“What’re we looking at?” the woman called to the nearest uniformed officer. Her voice was high-pitched and sharp.

“The victim is back in the bedroom there, Lieutenant,” the officer said. “Should we, you know, inform the FBI?”

“The Feds?” She stared at him.

“The victim’s Arab,” the big detective said. “That’s what he means.”

“Yeah, that’s it.” The patrolman nodded.

“You think he’s some kind of suicide terrorist?” The Arab detective fixed him with the mirthless sneer of an imam at an orgy. “Did he cut off his head and throw it at someone? Maybe he kept a stockpile of illegal hand-grenades in his cheeks and one of them went off by accident.”

The patrolman scraped his foot back and forth on the linoleum in the entrance to the kitchen. “Ah, Jesus, Lieutenant,” he muttered, appealing to the other detective.

She shook her head and beckoned to the Arab detective. “Come on. Let’s see what we’ve got back there.”

The big detective followed her into the bedroom. As he went, he let his eyes linger on Ala. They had a drowsy intensity that made him look like a wrestler gathering strength between bouts.

Through the open door, Omar Yussef heard the Arab carry on a low conversation with someone already in the room. The other detective’s sharp voice described the location and condition of the body. She came into the doorway and glanced at Omar Yussef, still talking into a small voice recorder.

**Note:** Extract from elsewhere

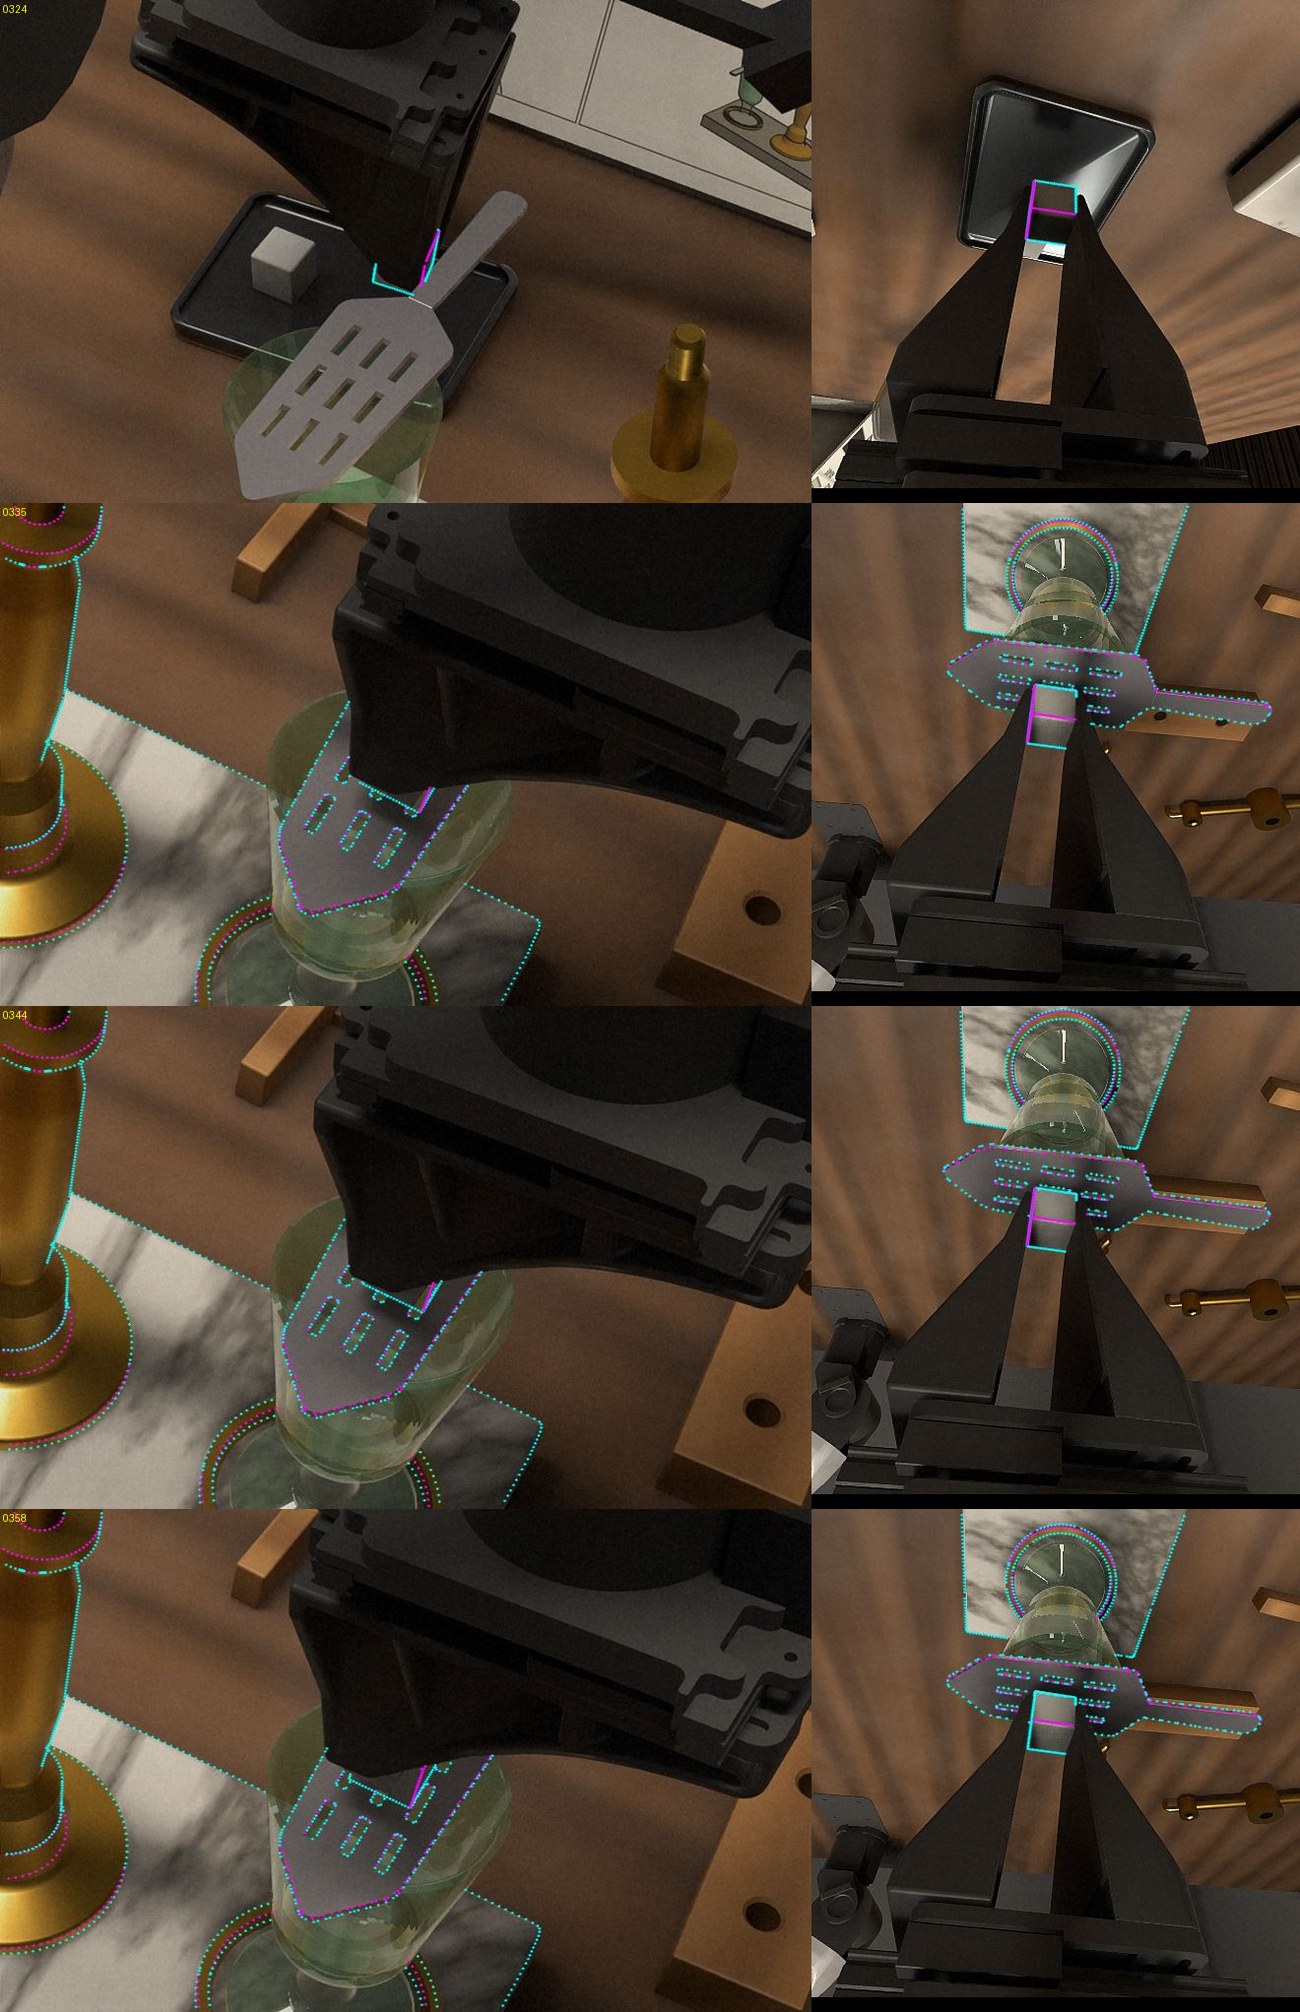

As he listened to her catalogue of Nizar’s visible features, Omar Yussef wondered how the detective might have described him, had he been the subject of her investigation. Victim appears to be over the age of seventy, though identity documents show him to be fifty-eight. Hair: white, combed over liver-spotted bald scalp. Eyes: brown. White mustache. Gold-rimmed glasses, Gucci brand. Shoulders and chest show general lack of physical activity. Clothing expensive and good quality. Blue shirt, monogrammed OYS; fawn cardigan and windbreaker; brown pants, bloodstained. As he mused, Omar Yussef looked up. The lieutenant was still in the doorway. She held her recorder to her chin, but she had stopped speaking. He saw that she had noticed the blood on his knees.